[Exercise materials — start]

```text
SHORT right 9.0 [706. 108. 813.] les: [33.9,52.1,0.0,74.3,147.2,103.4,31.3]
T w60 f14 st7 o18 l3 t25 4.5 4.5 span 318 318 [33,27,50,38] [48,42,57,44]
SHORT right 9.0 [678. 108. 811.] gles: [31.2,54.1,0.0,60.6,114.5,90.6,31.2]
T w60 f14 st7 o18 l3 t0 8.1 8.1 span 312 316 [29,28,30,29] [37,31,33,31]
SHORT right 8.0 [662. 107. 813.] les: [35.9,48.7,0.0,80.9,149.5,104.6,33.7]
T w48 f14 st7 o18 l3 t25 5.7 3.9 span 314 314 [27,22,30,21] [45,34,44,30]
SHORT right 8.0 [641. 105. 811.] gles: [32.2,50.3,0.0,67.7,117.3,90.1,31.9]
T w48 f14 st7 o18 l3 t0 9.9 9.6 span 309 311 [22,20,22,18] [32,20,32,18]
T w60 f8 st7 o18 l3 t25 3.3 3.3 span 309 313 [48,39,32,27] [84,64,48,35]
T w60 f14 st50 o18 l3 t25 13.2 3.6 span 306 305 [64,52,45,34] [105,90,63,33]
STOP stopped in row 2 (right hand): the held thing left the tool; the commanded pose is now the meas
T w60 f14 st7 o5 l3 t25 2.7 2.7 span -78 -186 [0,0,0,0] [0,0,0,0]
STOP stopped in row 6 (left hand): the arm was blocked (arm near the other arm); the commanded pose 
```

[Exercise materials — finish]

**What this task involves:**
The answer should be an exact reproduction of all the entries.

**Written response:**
```text
SHORT right 9.0 [706. 108. 813.] les: [33.9,52.1,0.0,74.3,147.2,103.4,31.3]
T w60 f14 st7 o18 l3 t25 4.5 4.5 span 318 318 [33,27,50,38] [48,42,57,44]
SHORT right 9.0 [678. 108. 811.] gles: [31.2,54.1,0.0,60.6,114.5,90.6,31.2]
T w60 f14 st7 o18 l3 t0 8.1 8.1 span 312 316 [29,28,30,29] [37,31,33,31]
SHORT right 8.0 [662. 107. 813.] les: [35.9,48.7,0.0,80.9,149.5,104.6,33.7]
T w48 f14 st7 o18 l3 t25 5.7 3.9 span 314 314 [27,22,30,21] [45,34,44,30]
SHORT right 8.0 [641. 105. 811.] gles: [32.2,50.3,0.0,67.7,117.3,90.1,31.9]
T w48 f14 st7 o18 l3 t0 9.9 9.6 span 309 311 [22,20,22,18] [32,20,32,18]
T w60 f8 st7 o18 l3 t25 3.3 3.3 span 309 313 [48,39,32,27] [84,64,48,35]
T w60 f14 st50 o18 l3 t25 13.2 3.6 span 306 305 [64,52,45,34] [105,90,63,33]
STOP stopped in row 2 (right hand): the held thing left the tool; the commanded pose is now the meas
T w60 f14 st7 o5 l3 t25 2.7 2.7 span -78 -186 [0,0,0,0] [0,0,0,0]
STOP stopped in row 6 (left hand): the arm was blocked (arm near the other arm); the commanded pose 
```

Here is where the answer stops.